FIFO vs LIFO Accounting
We have improved InvoiceOcean's warehouse documentation module by adding support for FIFO and LIFO queueing, including profit margin report generation. Not familiar with FIFO/LIFO? Read on - in this article we'll explain both concepts and give some tips on effective warehouse management.
FIFO and LIFO are two inventory value calculation methods. They are very useful because they take into account the fact that production costs and purchase prices fluctuate over time. In other words, you may have stocks of the same item which were purchased at different times and prices. How to account for this in your balancing sheets?
What is FIFO?
FIFO means that oldest inventory items are recorded as sold first. It's also a general rule which dictates that the oldest inventory is moved first.
FIFO stands for first in, first out. The method can be used for pricing inventoried products and materials.
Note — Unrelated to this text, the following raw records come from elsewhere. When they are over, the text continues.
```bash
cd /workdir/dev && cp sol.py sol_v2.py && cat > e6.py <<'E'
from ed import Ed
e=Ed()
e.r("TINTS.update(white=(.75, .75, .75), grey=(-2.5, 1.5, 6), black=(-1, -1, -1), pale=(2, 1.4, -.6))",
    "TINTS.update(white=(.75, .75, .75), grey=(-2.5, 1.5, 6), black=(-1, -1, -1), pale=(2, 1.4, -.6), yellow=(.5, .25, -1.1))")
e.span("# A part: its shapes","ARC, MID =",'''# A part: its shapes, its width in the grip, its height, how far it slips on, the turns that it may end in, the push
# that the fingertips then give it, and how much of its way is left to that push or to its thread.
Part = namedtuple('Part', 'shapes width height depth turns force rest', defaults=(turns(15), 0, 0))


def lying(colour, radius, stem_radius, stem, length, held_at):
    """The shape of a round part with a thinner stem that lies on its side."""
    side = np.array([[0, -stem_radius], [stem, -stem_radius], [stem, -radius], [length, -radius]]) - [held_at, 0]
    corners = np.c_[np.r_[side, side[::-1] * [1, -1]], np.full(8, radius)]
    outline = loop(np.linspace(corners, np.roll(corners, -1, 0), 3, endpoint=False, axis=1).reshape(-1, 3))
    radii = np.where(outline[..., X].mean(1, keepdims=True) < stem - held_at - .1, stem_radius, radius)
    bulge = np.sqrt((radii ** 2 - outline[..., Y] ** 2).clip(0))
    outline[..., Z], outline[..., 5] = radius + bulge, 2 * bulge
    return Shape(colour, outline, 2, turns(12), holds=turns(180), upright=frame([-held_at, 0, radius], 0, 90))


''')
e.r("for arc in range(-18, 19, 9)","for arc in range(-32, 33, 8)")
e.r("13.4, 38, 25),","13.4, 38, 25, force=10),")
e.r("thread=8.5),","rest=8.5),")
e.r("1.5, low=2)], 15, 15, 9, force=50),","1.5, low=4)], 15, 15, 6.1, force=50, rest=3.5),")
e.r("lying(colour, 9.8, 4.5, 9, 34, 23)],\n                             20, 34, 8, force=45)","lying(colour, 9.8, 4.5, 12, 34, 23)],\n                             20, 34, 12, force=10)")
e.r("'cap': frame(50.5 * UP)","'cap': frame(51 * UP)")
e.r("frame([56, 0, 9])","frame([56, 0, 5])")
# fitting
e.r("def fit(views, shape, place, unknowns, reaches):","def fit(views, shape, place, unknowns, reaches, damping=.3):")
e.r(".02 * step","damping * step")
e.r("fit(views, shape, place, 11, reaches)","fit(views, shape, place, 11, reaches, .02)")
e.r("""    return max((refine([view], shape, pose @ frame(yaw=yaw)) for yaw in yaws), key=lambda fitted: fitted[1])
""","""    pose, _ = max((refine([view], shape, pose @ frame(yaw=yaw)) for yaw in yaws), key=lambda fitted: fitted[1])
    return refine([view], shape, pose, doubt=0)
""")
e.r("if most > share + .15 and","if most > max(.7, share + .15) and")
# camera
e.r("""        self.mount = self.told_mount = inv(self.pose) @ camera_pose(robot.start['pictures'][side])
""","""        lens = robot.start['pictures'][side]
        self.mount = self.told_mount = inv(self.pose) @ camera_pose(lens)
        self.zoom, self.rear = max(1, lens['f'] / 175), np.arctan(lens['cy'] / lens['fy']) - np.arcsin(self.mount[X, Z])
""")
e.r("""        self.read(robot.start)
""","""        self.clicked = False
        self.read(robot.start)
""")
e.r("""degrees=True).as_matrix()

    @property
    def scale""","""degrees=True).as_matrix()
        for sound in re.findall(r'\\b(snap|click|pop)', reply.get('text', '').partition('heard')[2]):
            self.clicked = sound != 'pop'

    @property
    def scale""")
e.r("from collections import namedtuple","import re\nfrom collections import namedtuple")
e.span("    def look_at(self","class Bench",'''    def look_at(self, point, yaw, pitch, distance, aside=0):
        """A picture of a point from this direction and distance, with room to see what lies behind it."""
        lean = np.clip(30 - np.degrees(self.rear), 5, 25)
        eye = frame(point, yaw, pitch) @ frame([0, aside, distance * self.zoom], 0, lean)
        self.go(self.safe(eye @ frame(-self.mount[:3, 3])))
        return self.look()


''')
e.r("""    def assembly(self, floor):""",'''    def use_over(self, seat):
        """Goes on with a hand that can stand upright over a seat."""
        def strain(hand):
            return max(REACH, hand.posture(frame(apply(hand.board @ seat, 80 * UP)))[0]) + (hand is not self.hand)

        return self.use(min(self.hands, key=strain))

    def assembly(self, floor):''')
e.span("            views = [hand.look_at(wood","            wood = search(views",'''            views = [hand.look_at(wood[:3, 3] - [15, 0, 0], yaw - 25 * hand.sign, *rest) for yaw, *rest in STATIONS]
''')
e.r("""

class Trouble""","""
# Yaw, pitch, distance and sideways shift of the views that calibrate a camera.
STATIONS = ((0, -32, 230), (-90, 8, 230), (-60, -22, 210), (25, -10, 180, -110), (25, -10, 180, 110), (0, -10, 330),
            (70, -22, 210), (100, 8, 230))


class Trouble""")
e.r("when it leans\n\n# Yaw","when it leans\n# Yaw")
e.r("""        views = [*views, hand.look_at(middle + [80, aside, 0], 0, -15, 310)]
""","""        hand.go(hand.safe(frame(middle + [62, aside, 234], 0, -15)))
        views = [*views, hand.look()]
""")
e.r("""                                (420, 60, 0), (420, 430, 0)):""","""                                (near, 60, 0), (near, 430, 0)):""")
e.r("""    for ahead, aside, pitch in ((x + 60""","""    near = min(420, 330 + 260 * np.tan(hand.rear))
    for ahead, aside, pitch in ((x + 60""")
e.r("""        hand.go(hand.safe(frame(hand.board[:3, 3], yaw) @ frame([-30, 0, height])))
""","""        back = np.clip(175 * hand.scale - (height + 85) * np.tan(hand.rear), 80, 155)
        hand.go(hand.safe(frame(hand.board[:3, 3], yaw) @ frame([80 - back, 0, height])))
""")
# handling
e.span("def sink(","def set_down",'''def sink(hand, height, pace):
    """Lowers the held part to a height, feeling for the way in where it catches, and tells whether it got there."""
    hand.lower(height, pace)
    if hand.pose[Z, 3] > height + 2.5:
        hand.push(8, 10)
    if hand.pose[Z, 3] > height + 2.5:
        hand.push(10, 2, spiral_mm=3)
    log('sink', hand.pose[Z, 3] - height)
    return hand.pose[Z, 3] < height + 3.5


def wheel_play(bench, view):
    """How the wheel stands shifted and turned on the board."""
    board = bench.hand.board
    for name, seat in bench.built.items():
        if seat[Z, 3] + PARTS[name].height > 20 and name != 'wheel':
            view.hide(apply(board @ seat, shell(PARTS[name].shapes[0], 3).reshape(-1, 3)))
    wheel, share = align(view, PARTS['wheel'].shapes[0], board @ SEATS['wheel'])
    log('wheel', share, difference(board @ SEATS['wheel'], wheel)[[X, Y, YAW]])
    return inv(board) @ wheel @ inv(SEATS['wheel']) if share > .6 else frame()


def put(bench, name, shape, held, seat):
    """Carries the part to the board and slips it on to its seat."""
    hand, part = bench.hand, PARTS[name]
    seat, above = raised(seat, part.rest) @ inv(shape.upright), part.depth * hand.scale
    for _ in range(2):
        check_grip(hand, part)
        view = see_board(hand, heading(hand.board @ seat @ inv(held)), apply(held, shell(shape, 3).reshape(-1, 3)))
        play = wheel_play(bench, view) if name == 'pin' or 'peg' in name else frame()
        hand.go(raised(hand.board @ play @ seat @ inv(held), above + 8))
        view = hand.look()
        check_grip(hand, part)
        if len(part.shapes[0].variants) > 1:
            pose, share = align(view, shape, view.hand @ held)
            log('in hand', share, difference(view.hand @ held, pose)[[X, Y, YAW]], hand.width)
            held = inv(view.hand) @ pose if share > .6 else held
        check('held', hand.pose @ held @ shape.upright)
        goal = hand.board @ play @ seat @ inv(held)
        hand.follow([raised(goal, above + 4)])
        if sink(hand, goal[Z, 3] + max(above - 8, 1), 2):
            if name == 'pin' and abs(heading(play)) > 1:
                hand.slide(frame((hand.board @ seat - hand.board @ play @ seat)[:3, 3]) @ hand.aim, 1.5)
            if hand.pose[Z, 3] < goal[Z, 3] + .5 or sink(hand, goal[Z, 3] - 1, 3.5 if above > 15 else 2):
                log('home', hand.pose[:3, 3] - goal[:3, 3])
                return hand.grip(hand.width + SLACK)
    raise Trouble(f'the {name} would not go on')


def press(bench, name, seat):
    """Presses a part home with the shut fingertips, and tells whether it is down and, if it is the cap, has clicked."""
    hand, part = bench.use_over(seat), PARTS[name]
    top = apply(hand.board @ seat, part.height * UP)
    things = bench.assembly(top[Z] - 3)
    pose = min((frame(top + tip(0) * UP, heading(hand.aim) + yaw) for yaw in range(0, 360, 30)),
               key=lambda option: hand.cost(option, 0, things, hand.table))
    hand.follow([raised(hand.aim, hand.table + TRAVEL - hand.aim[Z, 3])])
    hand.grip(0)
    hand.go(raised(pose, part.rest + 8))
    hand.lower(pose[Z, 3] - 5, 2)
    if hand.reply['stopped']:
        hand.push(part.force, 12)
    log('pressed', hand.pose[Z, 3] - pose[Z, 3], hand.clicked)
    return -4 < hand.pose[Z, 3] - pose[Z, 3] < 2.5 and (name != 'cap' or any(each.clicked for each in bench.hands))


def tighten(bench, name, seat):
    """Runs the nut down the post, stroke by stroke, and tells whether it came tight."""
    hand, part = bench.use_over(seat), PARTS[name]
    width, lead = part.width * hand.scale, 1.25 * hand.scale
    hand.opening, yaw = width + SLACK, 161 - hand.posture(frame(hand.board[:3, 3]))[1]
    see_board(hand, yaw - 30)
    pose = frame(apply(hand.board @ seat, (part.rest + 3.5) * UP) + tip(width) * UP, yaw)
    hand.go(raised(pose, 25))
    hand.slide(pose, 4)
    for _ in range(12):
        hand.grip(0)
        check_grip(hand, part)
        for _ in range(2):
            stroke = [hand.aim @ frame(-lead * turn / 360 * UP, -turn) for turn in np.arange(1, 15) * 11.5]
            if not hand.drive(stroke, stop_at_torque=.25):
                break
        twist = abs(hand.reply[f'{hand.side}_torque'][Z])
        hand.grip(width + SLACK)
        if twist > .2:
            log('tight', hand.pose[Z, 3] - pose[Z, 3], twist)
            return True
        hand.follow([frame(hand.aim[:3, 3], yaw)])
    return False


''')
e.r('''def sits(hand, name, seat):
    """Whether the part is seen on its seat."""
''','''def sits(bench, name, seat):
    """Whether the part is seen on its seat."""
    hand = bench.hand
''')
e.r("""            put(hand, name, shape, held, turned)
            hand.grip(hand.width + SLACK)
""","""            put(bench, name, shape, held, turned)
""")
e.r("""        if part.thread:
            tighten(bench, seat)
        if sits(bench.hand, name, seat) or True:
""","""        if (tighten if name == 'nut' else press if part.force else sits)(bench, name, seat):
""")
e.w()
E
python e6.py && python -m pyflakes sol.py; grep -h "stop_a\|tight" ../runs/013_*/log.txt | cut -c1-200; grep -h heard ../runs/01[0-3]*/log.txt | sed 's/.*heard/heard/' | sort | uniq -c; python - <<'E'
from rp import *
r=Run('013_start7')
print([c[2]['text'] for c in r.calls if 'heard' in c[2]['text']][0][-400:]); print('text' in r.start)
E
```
FIFO is also used to determine the value of stock portfolios and investment fund participation units - it helps accountants calculate prices of assets at the time of purchase.
What is LIFO?
LIFO stands for last in, first out - this method involves the pricing and selling of inventory starting with the items that have arrived in your warehouse most recently. According to LIFO, when a product is moved from the warehouse it is reported as bought for the price of your most recent purchase.
In practice most companies prefer to sell old inventory first, which is why LIFO stands in conflict with standard warehouse management. LIFO is mostly useful in periods of inflation and price increases.